From the opening taped clink-of-glasses and general murmur to the final VCS3 firework and squiggle, “Re-Make/Re-Model” is about as appropriate a title for the introductory piece of this album as it would be to describe the entire record, as musical styles get appropriated as furiously as they are played. The middle section sees each player with a break to exhibit but a smattering of some of the group’s different facets, musically and culturally:
1) Drum break intro (showbiz flash)
2) “Daytripper” bass riff (reference to sixties pop music)
3) VCS3 synthesizer screech-out (electronic technology)
4) Saxophone melody (Fifties rock’n’roll satyr-icon)
5) Duane Eddy riff (Instrumental guitar proto-psychedelia)
6) Free-form piano skittering (avant garde)
7) Drum break outro (reconciliation)
Space does not permit further exercises in describing each and every dazzling display within, but it should be stated that Ferry’s piano parts, Phil Manazera’s guitar, Andy Mackay’s woodwinds, Eno’s electronic treatments and Paul Thompson’s excellent drumming facilities combine with such ease into so many different styles, this truly an album that has remained avant garde since the day of its release 29 years ago (Not to slight Graham Simpson’s bass playing, which was as oddball as his ‘look’ in the gatefold.)
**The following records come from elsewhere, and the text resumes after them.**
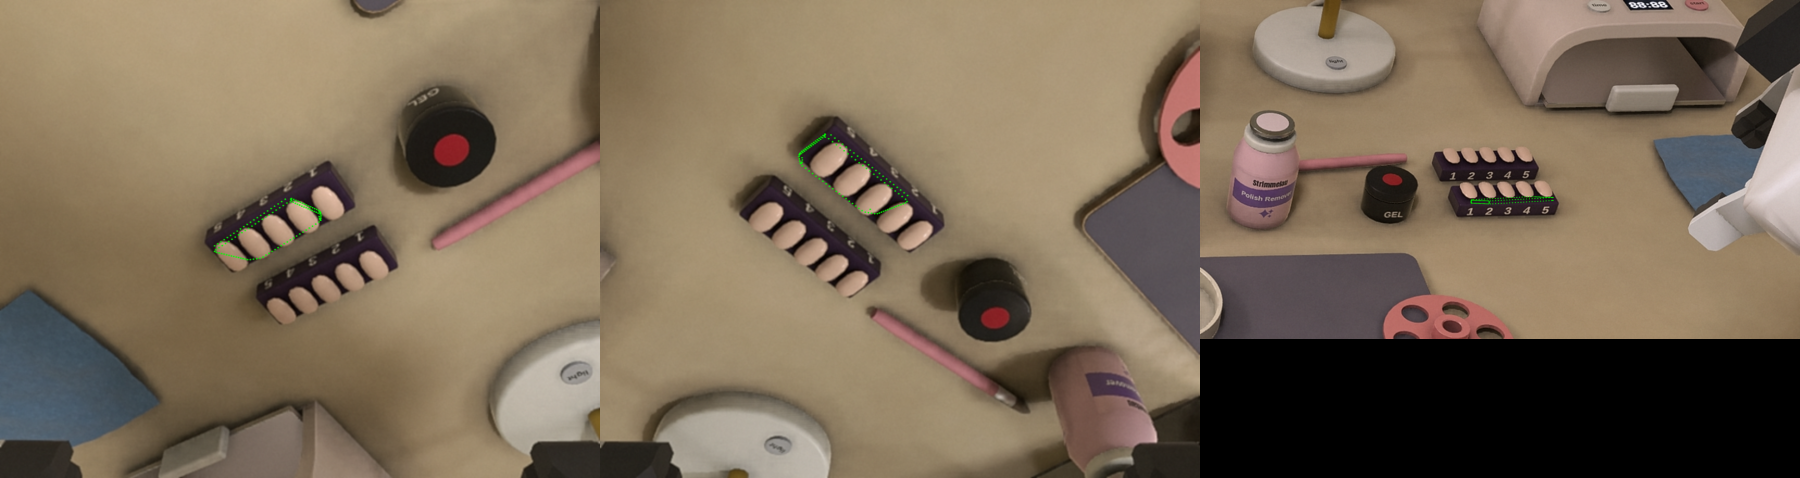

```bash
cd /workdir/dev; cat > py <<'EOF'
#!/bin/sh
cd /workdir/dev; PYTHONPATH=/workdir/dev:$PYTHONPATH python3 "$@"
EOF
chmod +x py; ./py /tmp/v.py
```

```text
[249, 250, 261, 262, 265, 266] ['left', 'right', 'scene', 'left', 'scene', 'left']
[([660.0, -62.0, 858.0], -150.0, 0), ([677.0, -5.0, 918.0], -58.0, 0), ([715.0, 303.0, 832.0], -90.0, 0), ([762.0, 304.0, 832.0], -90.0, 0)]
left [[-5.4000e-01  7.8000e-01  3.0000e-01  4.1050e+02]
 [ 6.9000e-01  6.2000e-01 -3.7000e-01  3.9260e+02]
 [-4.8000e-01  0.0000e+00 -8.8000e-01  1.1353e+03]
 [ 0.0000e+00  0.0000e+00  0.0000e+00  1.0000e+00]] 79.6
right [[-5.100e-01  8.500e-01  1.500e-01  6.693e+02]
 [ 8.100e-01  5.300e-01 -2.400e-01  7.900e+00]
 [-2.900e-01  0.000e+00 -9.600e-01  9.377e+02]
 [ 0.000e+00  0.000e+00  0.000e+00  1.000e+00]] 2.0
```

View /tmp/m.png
This record seems contemporary every time I’ve ever played it. Maybe not contemporary in the strictest sense, as early Roxy Music’s (the first two albums and singles) own temporal habitat is an undefined, non-stop cabaret of the mind: an eternal, fashionable cocktail party of the romantic and the unreachable within a neatly assembled and perfectly collaged pastiche of everything from The Velvet Underground to doo-wop to Howard Hawks films to West Coast 60’s psychedelic guitar abuse to The Doors to films in general to memories of forgotten goodbyes on quiet English beaches overrun overhead by dark, overhung clouds as the lightest mist holds to the hair of her with the chestnut hair, a dearly-held pre-WW2 English Rose in her tweed greatcoat (presented at the cottage as a farewell) as well as all the other images far and wide we all hold so dear…Holding them closer and closer, never forgetting them and constantly re-arranging them in accordance with either their iconic importance or own our hearts’ and/or mind’s whims. The gamut of human emotions real and imagined swarm in our memory banks, some stolen from memories not our own (or from cultural artifacts which are just constructs of our the collective human psyche, anyway) into stories that have been told and retold over again and again and never fade and are always ready to be updated. But these memories we think are our own are not…they are the property of the silver screen or other dramas, the re-invention of life into lies…but lies that sometime speak of greater truths beneath their purposefully facile surfaces.
What Roxy Music did was reinvent and reinterpret nostalgia by using the trappings of several generations of style, culture and popular music as a precise stylistic backdrop for their music, whose pop art and pre-/post-modern soundscapes never lost the core essences of the most intangible and unspoken elements of all rock’n’roll. And “Roxy Music” (and its far darker sister album, “For Your Pleasure”) both exist in a time zone of their own constructions: always once removed and totally separated from reality while projecting an updated version of it back, like a shop front window reflecting your own gazing image back faintly transposed over the large glass before the display. And this particular large glass, the first Roxy Music album, is impeccably decorated as each and every detail is paid in full through an ultimate artifice of desire, lovingly constructed. As they usually are, when realising a fantasy so rich in all of humanity’s most treasured dreams.
“Shake your hair girl with your pony tail / Takes me right back / When you were young…”
I remember that song. And I’ll always remember her…Always.